Les yeux d'un pigeon
La sagesse populaire attribue une acuité visuelle extraordinaire à l'aigle et au faucon. Or, comme l'ont constaté les ornithologues, les pigeons ne sont pas en reste. De plus, ils distinguent parfaitement les couleurs, même à grande distance. C'est sur ces capacités que les services de sauvetage côtiers canadiens ont décidé de se pencher. Un entraînement spécifique a été mis en place pour les pigeons. On leur a appris à repérer les taches orange dans l'eau, c'est-à-dire la couleur des gilets de sauvetage et des embarcations pneumatiques. Des expériences ont démontré qu'un oiseau bien entraîné détecte la tache orange en mer trois fois mieux que le pilote le plus observateur et expérimenté.

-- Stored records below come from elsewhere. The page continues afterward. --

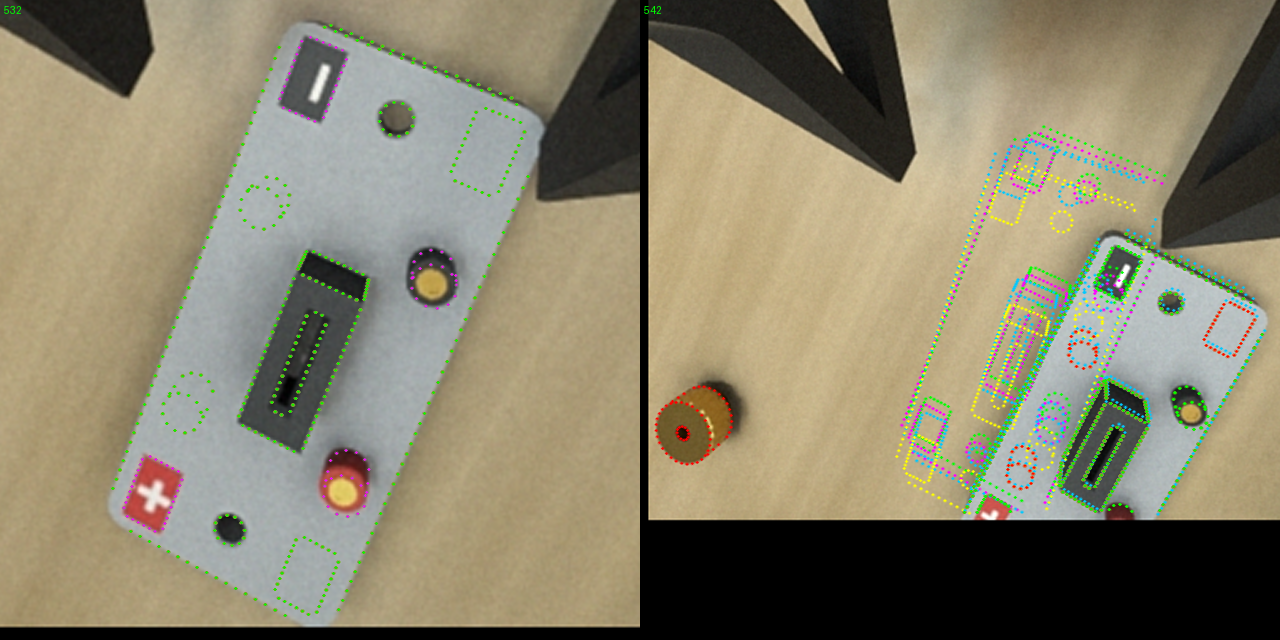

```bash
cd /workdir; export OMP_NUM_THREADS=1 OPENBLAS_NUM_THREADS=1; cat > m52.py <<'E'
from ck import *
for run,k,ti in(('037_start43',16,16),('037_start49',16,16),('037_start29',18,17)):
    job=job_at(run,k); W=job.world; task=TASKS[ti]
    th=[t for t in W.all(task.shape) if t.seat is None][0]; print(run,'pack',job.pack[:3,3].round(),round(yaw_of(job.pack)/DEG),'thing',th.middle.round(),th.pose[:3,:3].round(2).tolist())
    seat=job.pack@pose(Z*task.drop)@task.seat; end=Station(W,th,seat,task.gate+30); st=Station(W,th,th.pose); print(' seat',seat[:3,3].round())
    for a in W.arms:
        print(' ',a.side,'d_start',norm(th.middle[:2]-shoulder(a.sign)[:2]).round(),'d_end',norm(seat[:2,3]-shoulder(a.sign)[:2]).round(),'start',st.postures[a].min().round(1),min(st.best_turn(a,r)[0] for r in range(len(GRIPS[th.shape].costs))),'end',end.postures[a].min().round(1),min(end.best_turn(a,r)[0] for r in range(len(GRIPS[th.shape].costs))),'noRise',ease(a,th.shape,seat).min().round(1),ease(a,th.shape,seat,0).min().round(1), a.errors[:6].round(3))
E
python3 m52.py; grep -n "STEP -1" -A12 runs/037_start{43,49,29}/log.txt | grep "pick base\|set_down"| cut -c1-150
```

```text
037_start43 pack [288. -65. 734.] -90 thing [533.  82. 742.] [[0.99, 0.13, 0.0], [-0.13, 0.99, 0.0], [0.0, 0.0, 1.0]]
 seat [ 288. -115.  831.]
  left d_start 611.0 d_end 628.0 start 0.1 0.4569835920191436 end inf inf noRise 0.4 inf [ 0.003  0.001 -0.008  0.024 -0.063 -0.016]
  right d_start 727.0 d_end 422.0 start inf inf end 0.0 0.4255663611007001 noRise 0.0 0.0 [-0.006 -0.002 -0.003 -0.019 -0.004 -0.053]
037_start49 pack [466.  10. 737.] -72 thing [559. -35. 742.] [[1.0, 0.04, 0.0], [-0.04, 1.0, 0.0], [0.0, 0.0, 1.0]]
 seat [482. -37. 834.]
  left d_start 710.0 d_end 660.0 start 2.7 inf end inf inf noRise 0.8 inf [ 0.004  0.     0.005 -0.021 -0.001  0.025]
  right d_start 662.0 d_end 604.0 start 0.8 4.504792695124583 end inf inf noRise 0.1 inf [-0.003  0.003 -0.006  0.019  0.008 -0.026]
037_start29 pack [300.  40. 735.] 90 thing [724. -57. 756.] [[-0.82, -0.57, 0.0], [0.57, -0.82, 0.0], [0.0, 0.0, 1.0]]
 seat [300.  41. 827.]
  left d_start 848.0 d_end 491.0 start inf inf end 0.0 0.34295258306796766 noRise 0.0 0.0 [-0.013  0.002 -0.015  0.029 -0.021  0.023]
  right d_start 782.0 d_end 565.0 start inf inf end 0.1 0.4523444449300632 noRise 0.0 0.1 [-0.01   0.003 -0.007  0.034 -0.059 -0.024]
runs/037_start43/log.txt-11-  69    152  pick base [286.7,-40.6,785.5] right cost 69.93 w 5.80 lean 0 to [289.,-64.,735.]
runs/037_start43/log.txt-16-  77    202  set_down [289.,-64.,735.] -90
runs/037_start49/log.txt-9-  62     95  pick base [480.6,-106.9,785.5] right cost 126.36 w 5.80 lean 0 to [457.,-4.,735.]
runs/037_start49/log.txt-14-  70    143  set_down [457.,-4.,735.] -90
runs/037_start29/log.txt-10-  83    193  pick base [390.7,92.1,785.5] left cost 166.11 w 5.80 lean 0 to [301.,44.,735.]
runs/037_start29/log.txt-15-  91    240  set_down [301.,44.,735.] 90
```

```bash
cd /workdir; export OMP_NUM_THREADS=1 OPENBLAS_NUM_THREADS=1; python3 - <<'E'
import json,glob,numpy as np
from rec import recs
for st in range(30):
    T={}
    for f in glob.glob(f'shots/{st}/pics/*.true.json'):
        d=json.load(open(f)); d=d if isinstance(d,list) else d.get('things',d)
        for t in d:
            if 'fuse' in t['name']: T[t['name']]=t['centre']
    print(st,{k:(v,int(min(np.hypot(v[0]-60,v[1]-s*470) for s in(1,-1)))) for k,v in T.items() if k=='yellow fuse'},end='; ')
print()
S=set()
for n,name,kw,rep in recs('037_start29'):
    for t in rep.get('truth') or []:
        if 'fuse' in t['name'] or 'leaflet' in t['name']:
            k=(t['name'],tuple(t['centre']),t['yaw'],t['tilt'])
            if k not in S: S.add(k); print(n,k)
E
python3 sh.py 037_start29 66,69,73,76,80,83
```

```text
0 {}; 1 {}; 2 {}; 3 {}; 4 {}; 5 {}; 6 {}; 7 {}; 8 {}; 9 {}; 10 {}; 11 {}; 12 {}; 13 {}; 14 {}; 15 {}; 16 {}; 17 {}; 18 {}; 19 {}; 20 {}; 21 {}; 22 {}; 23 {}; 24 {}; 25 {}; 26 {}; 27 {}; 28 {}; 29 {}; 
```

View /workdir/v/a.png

À propos du vol des pigeons
Les jeunes pigeons volent maladroitement au début. Auparavant, on pensait qu'ils apprenaient à voler grâce à l'entraînement. Pour vérifier cette hypothèse, une expérience a été menée : certains pigeons ont été relâchés dans la nature, tandis que d'autres ont été placés dans des cages si étroites qu'ils ne pouvaient même pas déployer leurs ailes. Lorsque les pigeons relâchés dans la nature ont appris à voler, les pigeons captifs ont également été relâchés, et il s'est avéré qu'ils volaient aussi bien que les pigeons libres. Ainsi, l'apprentissage du vol dépend principalement de la maturation des oiseaux et non de l'entraînement.
Qui montre le chemin
Il y a quelque temps, les biologistes pensaient que les oiseaux âgés et expérimentés, ayant effectué de nombreux allers-retours entre le nord et le sud, guidaient les jeunes. De fait, les oies et les canards sauvages, ainsi que les grues, migrent en groupes composés d'individus âgés et jeunes. Dans ces cas, le rôle prépondérant des adultes est évident. Une étude détaillée de ces migrations, réalisée grâce au baguage, a montré que de nombreux jeunes pinsons partent vers le sud avant les adultes.
Les oiseaux ont peur des serpents artificiels.
De nos jours, diverses méthodes sont utilisées pour éloigner les oiseaux des cultures agricoles. Il peut s'agir, par exemple, d'oiseaux empaillés aux ailes déployées, imitant un signal de danger. Un moyen de répulsion inattendu et très efficace s'est révélé être l'utilisation de serpents artificiels. Les expériences menées ont donné d'excellents résultats. Les dégâts causés aux plantations, par exemple, ont diminué de 17 % par rapport aux zones où d'autres épouvantails étaient utilisés. En l'absence de tels moyens de protection, les pertes atteignaient 30 %, contre seulement 3 % avec l'utilisation de serpents artificiels. Les serpents effraient les oiseaux par leur apparence et, de plus, contrairement à d'autres épouvantails, les oiseaux ne s'y habituent pas.